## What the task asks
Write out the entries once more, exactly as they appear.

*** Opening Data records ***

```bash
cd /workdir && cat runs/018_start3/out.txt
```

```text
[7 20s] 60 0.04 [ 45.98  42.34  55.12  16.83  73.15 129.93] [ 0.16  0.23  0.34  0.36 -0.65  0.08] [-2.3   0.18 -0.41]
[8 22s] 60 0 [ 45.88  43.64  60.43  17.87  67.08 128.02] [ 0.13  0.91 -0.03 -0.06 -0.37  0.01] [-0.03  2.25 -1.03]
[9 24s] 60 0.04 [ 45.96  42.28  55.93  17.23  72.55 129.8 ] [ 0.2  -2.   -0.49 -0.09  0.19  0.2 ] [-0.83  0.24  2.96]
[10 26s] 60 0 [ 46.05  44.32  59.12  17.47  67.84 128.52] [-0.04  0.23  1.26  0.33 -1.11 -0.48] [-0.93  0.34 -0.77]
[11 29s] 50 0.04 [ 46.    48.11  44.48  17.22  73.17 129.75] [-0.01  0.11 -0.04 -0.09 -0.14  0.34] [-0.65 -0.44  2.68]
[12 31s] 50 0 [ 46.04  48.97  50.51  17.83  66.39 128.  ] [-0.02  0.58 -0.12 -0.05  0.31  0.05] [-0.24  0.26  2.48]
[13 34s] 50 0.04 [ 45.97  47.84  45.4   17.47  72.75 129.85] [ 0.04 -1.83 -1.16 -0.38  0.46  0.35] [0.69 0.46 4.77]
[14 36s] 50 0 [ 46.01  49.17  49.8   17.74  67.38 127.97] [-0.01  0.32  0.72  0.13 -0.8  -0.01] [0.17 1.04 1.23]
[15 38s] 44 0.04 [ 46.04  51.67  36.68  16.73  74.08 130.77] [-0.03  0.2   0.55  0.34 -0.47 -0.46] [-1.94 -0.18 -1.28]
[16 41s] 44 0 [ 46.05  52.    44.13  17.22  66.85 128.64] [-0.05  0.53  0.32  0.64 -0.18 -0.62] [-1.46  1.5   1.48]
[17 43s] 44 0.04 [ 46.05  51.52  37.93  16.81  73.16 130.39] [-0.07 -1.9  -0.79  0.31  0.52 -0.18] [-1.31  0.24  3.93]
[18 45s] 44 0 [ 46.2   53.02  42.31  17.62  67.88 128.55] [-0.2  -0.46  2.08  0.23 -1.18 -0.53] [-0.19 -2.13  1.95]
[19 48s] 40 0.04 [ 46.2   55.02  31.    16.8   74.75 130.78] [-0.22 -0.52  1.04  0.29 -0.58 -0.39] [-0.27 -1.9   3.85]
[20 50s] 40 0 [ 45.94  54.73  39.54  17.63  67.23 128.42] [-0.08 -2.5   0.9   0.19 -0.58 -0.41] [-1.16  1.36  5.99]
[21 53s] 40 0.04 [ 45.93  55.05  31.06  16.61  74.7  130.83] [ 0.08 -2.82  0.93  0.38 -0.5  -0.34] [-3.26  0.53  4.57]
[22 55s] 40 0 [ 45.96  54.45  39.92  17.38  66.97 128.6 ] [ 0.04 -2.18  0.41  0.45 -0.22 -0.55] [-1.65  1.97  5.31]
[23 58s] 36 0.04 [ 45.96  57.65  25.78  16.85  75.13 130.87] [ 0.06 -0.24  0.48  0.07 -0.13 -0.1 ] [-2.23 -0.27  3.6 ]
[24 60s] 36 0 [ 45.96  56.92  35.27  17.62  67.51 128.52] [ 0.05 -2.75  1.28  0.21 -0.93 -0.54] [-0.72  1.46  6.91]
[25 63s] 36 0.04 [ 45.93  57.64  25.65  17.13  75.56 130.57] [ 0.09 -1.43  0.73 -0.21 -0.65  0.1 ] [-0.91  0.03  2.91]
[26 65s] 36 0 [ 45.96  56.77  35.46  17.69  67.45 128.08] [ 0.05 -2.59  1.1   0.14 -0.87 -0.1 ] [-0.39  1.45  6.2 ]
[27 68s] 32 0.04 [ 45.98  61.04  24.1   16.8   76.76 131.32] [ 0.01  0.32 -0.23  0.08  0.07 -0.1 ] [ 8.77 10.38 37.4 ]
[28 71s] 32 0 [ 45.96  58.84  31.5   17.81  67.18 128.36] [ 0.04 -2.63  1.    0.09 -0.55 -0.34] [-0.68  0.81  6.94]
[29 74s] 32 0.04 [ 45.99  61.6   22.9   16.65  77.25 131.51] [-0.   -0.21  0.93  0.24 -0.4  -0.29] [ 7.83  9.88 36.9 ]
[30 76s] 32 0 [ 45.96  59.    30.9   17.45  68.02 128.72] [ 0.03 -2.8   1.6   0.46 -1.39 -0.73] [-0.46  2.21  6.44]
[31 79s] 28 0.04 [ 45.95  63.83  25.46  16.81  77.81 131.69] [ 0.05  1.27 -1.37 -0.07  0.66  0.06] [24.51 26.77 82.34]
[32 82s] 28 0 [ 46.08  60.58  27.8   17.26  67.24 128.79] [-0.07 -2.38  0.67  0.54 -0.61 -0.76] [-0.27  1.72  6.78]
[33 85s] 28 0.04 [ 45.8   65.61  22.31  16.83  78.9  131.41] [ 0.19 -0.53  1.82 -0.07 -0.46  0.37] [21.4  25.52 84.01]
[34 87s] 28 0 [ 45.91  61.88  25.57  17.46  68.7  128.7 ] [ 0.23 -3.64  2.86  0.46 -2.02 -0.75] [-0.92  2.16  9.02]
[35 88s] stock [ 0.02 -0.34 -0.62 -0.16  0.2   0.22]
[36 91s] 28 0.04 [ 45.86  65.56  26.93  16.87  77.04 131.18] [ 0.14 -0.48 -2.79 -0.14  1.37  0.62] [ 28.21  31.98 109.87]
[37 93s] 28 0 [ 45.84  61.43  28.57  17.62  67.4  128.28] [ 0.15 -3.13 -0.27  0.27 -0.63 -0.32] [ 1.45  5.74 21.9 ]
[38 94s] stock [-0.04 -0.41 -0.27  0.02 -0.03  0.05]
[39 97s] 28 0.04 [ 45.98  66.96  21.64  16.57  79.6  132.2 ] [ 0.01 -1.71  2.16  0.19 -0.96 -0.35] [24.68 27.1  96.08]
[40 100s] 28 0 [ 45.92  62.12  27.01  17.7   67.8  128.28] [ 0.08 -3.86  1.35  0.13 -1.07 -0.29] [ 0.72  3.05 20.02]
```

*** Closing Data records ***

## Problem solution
```bash
cd /workdir && cat runs/018_start3/out.txt
```

```text
[7 20s] 60 0.04 [ 45.98  42.34  55.12  16.83  73.15 129.93] [ 0.16  0.23  0.34  0.36 -0.65  0.08] [-2.3   0.18 -0.41]
[8 22s] 60 0 [ 45.88  43.64  60.43  17.87  67.08 128.02] [ 0.13  0.91 -0.03 -0.06 -0.37  0.01] [-0.03  2.25 -1.03]
[9 24s] 60 0.04 [ 45.96  42.28  55.93  17.23  72.55 129.8 ] [ 0.2  -2.   -0.49 -0.09  0.19  0.2 ] [-0.83  0.24  2.96]
[10 26s] 60 0 [ 46.05  44.32  59.12  17.47  67.84 128.52] [-0.04  0.23  1.26  0.33 -1.11 -0.48] [-0.93  0.34 -0.77]
[11 29s] 50 0.04 [ 46.    48.11  44.48  17.22  73.17 129.75] [-0.01  0.11 -0.04 -0.09 -0.14  0.34] [-0.65 -0.44  2.68]
[12 31s] 50 0 [ 46.04  48.97  50.51  17.83  66.39 128.  ] [-0.02  0.58 -0.12 -0.05  0.31  0.05] [-0.24  0.26  2.48]
[13 34s] 50 0.04 [ 45.97  47.84  45.4   17.47  72.75 129.85] [ 0.04 -1.83 -1.16 -0.38  0.46  0.35] [0.69 0.46 4.77]
[14 36s] 50 0 [ 46.01  49.17  49.8   17.74  67.38 127.97] [-0.01  0.32  0.72  0.13 -0.8  -0.01] [0.17 1.04 1.23]
[15 38s] 44 0.04 [ 46.04  51.67  36.68  16.73  74.08 130.77] [-0.03  0.2   0.55  0.34 -0.47 -0.46] [-1.94 -0.18 -1.28]
[16 41s] 44 0 [ 46.05  52.    44.13  17.22  66.85 128.64] [-0.05  0.53  0.32  0.64 -0.18 -0.62] [-1.46  1.5   1.48]
[17 43s] 44 0.04 [ 46.05  51.52  37.93  16.81  73.16 130.39] [-0.07 -1.9  -0.79  0.31  0.52 -0.18] [-1.31  0.24  3.93]
[18 45s] 44 0 [ 46.2   53.02  42.31  17.62  67.88 128.55] [-0.2  -0.46  2.08  0.23 -1.18 -0.53] [-0.19 -2.13  1.95]
[19 48s] 40 0.04 [ 46.2   55.02  31.    16.8   74.75 130.78] [-0.22 -0.52  1.04  0.29 -0.58 -0.39] [-0.27 -1.9   3.85]
[20 50s] 40 0 [ 45.94  54.73  39.54  17.63  67.23 128.42] [-0.08 -2.5   0.9   0.19 -0.58 -0.41] [-1.16  1.36  5.99]
[21 53s] 40 0.04 [ 45.93  55.05  31.06  16.61  74.7  130.83] [ 0.08 -2.82  0.93  0.38 -0.5  -0.34] [-3.26  0.53  4.57]
[22 55s] 40 0 [ 45.96  54.45  39.92  17.38  66.97 128.6 ] [ 0.04 -2.18  0.41  0.45 -0.22 -0.55] [-1.65  1.97  5.31]
[23 58s] 36 0.04 [ 45.96  57.65  25.78  16.85  75.13 130.87] [ 0.06 -0.24  0.48  0.07 -0.13 -0.1 ] [-2.23 -0.27  3.6 ]
[24 60s] 36 0 [ 45.96  56.92  35.27  17.62  67.51 128.52] [ 0.05 -2.75  1.28  0.21 -0.93 -0.54] [-0.72  1.46  6.91]
[25 63s] 36 0.04 [ 45.93  57.64  25.65  17.13  75.56 130.57] [ 0.09 -1.43  0.73 -0.21 -0.65  0.1 ] [-0.91  0.03  2.91]
[26 65s] 36 0 [ 45.96  56.77  35.46  17.69  67.45 128.08] [ 0.05 -2.59  1.1   0.14 -0.87 -0.1 ] [-0.39  1.45  6.2 ]
[27 68s] 32 0.04 [ 45.98  61.04  24.1   16.8   76.76 131.32] [ 0.01  0.32 -0.23  0.08  0.07 -0.1 ] [ 8.77 10.38 37.4 ]
[28 71s] 32 0 [ 45.96  58.84  31.5   17.81  67.18 128.36] [ 0.04 -2.63  1.    0.09 -0.55 -0.34] [-0.68  0.81  6.94]
[29 74s] 32 0.04 [ 45.99  61.6   22.9   16.65  77.25 131.51] [-0.   -0.21  0.93  0.24 -0.4  -0.29] [ 7.83  9.88 36.9 ]
[30 76s] 32 0 [ 45.96  59.    30.9   17.45  68.02 128.72] [ 0.03 -2.8   1.6   0.46 -1.39 -0.73] [-0.46  2.21  6.44]
[31 79s] 28 0.04 [ 45.95  63.83  25.46  16.81  77.81 131.69] [ 0.05  1.27 -1.37 -0.07  0.66  0.06] [24.51 26.77 82.34]
[32 82s] 28 0 [ 46.08  60.58  27.8   17.26  67.24 128.79] [-0.07 -2.38  0.67  0.54 -0.61 -0.76] [-0.27  1.72  6.78]
[33 85s] 28 0.04 [ 45.8   65.61  22.31  16.83  78.9  131.41] [ 0.19 -0.53  1.82 -0.07 -0.46  0.37] [21.4  25.52 84.01]
[34 87s] 28 0 [ 45.91  61.88  25.57  17.46  68.7  128.7 ] [ 0.23 -3.64  2.86  0.46 -2.02 -0.75] [-0.92  2.16  9.02]
[35 88s] stock [ 0.02 -0.34 -0.62 -0.16  0.2   0.22]
[36 91s] 28 0.04 [ 45.86  65.56  26.93  16.87  77.04 131.18] [ 0.14 -0.48 -2.79 -0.14  1.37  0.62] [ 28.21  31.98 109.87]
[37 93s] 28 0 [ 45.84  61.43  28.57  17.62  67.4  128.28] [ 0.15 -3.13 -0.27  0.27 -0.63 -0.32] [ 1.45  5.74 21.9 ]
[38 94s] stock [-0.04 -0.41 -0.27  0.02 -0.03  0.05]
[39 97s] 28 0.04 [ 45.98  66.96  21.64  16.57  79.6  132.2 ] [ 0.01 -1.71  2.16  0.19 -0.96 -0.35] [24.68 27.1  96.08]
[40 100s] 28 0 [ 45.92  62.12  27.01  17.7   67.8  128.28] [ 0.08 -3.86  1.35  0.13 -1.07 -0.29] [ 0.72  3.05 20.02]
```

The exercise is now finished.